The next slide showed me many versions of the night I was conceived. In one, my dad had stopped on the way home from work to swim the length of the beach at Greenwich Point as he did many summer evenings. In another, after swimming, he stopped at the salt pond to view the eagle statue, green and tall and tarnished, standing on the small island at its center. In a third version, he drove straight home from work. Then it was time for dinner. Out came the set of dimpled aluminum tumblers, in the purest blues and pinks and purple. Iced tea was served and soon there were beads of condensation running down the colds sides. One night there was a spill and a fit of anger that delayed things while he went off to listen to the radio. On another, there was a phone call from neighbors. The dice were rolled countless times, seen and unseen. And with each pass, a different conception occurred. Only one produced the little boy who was so introverted that the adults all talked about him. Sometimes he had red hair, sometimes brown. Sometimes he was extroverted and athletic. I saw several versions of what the boy saw. His young mother was sitting on a chair in the garage crying. “The four of you are driving me crazy. I should never have had you.” His big sister was trying to comfort her.

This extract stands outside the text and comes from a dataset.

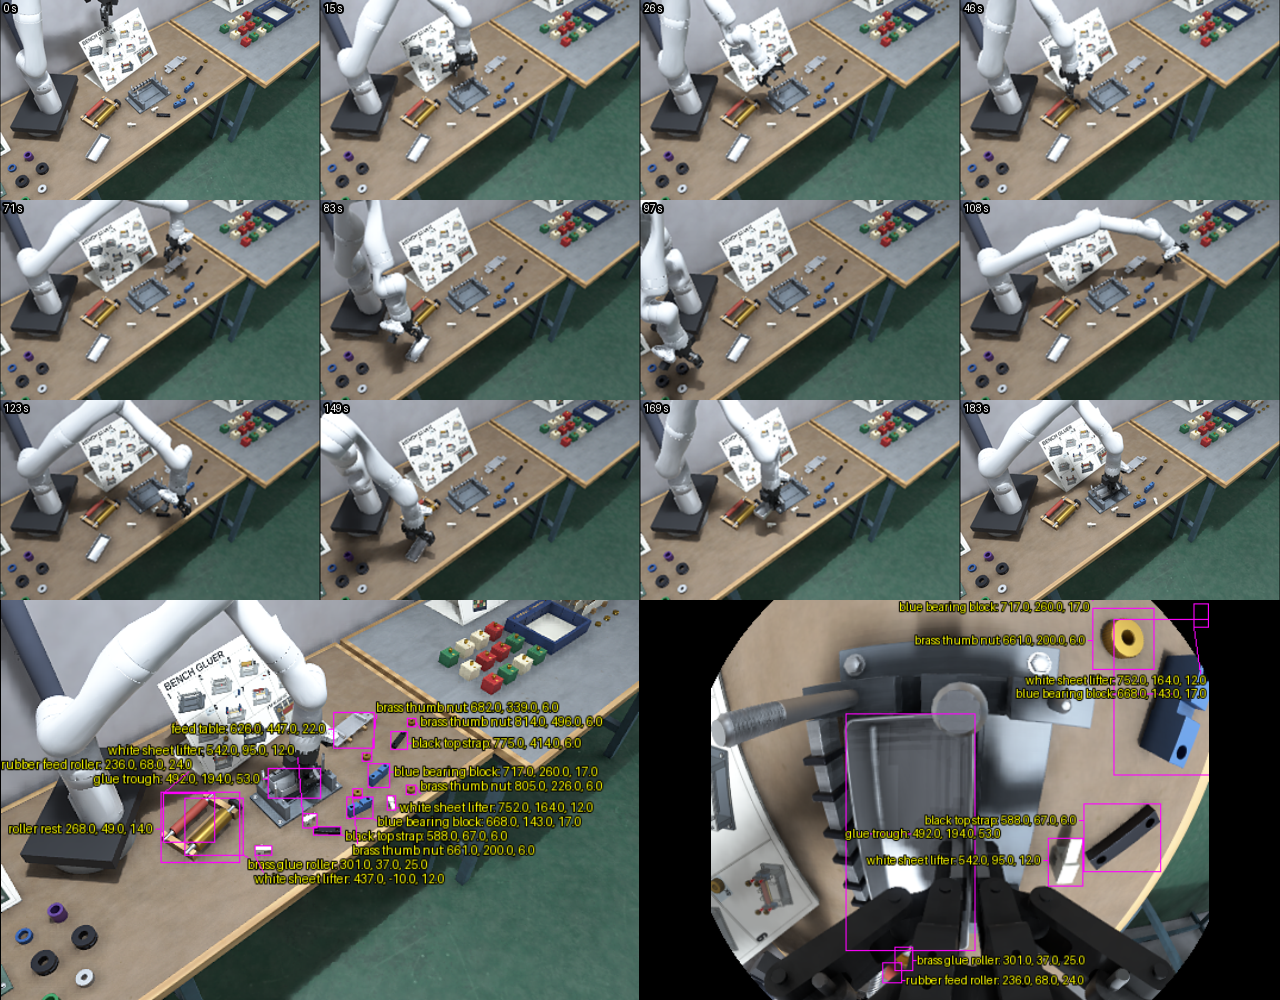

What I saw in the View Master was not limited to the seven pairs of transparencies on the wheel that came with it. Achos had seen to that. One slide took me to a comic book store in a run-down strip mall where the old man who ran it offered unlimited reels of transparencies. I could have stayed inside the void forever, but I did so for about a month of evenings. And slowly, I became satisfied. Having plumbed the depth of that ocean, I didn’t need to map every square inch of its floor. And I never did see Achos again, except inside the View Master.